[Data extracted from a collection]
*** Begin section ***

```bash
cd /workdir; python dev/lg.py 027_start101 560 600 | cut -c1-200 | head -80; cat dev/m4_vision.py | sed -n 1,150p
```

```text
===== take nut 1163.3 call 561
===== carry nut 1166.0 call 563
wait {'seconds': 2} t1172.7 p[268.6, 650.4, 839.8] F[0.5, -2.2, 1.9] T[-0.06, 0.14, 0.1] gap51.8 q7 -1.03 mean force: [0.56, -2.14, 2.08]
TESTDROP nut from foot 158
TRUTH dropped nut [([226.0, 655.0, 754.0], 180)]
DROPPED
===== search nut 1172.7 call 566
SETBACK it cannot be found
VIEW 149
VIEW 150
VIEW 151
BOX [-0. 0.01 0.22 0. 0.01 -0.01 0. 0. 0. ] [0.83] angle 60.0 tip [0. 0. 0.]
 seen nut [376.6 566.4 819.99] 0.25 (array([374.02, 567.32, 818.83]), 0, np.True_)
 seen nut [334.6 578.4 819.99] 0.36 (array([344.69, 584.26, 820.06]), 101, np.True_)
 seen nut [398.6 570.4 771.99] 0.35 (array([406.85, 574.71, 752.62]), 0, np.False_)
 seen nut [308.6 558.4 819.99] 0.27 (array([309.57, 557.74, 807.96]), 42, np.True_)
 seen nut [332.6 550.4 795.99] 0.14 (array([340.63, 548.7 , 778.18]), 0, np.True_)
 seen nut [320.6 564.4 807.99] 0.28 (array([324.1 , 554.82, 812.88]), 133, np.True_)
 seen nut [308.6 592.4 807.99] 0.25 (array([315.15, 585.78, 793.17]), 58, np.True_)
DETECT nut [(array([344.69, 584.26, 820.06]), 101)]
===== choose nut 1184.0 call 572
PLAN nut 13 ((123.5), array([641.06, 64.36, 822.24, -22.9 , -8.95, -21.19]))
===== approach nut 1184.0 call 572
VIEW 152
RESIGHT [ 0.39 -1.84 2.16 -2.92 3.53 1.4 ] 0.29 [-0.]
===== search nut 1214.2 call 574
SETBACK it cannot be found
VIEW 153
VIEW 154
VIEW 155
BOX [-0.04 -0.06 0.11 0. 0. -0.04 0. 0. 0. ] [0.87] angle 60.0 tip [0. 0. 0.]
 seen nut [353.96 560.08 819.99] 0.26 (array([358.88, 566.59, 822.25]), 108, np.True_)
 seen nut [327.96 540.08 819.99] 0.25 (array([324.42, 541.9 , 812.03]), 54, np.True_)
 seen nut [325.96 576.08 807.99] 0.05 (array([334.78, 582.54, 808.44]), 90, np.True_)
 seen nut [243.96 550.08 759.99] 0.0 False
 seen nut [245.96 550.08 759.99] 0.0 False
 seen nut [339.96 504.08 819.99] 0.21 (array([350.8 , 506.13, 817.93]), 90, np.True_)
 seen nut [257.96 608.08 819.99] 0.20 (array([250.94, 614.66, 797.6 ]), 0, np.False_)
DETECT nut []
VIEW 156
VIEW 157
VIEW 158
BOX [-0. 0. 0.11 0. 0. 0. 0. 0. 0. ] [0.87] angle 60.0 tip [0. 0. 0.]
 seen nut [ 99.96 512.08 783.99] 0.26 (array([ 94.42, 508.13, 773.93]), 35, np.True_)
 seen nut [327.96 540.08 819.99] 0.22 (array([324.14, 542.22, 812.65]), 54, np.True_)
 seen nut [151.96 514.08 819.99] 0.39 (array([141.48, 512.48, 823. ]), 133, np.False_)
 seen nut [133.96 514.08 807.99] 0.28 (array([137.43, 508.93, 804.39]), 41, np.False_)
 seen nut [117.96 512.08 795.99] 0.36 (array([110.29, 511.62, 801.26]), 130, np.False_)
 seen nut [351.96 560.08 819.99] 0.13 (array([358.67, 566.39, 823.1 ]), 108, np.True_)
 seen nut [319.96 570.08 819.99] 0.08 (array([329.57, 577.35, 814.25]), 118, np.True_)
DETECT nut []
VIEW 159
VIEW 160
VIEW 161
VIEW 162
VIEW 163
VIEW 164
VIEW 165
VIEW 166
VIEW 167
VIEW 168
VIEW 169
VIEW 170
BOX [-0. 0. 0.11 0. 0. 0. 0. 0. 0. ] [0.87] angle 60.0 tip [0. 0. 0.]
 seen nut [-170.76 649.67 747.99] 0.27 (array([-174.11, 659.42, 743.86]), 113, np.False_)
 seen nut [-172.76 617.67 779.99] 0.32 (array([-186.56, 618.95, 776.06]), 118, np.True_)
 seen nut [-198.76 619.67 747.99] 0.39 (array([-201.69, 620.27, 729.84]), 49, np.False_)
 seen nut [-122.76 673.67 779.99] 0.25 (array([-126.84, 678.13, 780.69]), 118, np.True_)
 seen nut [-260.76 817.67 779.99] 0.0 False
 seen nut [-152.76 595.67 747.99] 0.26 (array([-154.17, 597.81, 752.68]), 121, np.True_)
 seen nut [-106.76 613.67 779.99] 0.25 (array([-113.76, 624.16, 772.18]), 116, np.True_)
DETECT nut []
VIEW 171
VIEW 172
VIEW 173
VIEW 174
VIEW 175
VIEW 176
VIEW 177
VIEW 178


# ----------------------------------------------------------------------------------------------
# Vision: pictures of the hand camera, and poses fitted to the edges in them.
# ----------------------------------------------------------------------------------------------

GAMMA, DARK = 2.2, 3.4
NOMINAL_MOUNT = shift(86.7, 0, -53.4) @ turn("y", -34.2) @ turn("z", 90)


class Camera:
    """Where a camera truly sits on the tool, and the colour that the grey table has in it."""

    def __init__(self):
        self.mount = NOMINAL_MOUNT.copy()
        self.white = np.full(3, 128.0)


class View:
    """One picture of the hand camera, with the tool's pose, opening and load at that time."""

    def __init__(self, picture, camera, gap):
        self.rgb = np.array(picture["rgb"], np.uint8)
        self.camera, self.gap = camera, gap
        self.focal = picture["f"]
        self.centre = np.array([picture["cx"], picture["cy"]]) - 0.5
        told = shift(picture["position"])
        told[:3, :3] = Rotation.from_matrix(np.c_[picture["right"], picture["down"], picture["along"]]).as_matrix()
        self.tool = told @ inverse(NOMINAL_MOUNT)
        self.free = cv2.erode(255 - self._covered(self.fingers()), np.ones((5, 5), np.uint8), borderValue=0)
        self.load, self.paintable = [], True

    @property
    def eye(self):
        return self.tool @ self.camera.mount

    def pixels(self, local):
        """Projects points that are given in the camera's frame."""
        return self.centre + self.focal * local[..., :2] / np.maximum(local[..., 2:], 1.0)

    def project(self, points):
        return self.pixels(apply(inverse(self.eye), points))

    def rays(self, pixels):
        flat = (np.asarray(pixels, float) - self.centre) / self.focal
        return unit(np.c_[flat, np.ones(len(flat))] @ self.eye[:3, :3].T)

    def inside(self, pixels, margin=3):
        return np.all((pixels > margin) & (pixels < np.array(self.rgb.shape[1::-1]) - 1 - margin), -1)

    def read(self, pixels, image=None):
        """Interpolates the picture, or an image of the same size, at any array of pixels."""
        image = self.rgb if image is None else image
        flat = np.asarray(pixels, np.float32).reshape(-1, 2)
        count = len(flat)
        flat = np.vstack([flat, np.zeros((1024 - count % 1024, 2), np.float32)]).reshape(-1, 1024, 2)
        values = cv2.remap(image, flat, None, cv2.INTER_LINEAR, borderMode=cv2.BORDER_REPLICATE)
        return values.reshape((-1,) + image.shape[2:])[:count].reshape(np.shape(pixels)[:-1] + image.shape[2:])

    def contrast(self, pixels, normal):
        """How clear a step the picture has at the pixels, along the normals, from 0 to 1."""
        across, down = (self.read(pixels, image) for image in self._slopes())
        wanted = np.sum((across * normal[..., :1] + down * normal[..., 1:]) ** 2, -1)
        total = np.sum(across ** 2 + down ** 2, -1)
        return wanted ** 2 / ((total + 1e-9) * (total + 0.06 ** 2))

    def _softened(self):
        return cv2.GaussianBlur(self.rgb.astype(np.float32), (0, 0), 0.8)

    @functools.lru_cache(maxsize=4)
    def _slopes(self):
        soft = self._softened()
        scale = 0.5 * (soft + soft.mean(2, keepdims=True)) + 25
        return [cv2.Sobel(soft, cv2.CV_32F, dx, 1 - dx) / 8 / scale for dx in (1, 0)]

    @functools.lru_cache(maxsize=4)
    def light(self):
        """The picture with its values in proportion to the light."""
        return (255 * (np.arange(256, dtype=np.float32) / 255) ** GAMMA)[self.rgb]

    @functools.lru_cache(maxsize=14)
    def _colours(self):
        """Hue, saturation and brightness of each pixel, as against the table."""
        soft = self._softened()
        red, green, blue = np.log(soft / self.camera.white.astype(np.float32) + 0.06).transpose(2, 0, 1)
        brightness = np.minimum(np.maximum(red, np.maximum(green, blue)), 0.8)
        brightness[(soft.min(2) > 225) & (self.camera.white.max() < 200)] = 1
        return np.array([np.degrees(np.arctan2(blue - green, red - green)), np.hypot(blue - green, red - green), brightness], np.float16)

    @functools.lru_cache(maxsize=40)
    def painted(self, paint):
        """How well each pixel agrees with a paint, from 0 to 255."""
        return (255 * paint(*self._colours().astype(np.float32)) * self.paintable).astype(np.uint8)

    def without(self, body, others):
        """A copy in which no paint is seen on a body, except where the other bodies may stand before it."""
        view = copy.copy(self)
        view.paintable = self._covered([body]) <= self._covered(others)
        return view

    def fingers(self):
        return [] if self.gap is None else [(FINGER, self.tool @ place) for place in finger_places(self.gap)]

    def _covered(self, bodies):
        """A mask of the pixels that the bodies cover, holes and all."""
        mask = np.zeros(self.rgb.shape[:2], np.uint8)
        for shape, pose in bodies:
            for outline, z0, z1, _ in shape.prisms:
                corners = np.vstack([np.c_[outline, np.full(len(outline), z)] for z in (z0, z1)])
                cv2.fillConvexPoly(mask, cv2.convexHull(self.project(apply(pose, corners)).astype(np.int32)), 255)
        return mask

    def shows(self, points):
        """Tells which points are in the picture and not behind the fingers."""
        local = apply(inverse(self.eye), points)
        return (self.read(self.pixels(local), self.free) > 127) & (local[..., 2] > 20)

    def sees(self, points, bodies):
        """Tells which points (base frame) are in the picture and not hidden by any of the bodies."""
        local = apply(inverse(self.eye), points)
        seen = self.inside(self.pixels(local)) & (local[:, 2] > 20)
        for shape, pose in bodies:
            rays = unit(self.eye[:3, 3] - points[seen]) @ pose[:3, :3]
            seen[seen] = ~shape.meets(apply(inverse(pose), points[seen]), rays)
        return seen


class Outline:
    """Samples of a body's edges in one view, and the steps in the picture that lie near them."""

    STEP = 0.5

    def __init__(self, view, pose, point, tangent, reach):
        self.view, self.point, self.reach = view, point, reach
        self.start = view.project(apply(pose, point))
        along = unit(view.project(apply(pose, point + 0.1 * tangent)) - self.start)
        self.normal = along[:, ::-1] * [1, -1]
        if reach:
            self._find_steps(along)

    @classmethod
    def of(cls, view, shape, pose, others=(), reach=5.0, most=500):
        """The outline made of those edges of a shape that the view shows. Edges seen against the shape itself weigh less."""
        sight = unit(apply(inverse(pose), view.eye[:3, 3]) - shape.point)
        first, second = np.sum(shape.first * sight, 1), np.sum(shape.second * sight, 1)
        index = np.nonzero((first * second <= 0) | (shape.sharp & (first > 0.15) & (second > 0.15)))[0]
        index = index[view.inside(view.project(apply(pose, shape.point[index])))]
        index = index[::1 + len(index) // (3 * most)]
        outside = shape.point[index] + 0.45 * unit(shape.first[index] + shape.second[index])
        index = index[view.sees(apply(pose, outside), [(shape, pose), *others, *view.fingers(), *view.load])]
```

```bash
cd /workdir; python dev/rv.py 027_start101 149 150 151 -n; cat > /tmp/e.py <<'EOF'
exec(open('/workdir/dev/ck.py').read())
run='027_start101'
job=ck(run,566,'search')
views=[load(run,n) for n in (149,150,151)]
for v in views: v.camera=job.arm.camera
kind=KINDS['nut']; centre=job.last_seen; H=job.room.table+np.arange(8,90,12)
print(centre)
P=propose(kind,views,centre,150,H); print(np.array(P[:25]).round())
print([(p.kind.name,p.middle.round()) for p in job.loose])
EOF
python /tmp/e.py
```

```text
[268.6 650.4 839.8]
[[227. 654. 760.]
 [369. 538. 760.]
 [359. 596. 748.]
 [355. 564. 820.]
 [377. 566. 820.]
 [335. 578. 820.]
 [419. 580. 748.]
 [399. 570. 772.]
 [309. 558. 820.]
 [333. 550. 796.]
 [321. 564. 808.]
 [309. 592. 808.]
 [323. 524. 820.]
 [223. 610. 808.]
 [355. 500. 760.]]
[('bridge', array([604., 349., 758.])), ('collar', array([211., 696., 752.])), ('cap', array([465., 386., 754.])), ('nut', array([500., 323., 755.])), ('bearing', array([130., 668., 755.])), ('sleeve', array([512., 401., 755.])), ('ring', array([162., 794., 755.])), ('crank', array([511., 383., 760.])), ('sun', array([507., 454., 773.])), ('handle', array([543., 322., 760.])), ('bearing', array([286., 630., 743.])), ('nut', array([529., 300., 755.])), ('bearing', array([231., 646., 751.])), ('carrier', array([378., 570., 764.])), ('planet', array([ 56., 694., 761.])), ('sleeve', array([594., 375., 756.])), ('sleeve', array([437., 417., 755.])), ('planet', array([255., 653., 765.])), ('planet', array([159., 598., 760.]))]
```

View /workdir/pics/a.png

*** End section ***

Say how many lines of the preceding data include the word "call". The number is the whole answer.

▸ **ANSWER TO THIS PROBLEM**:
6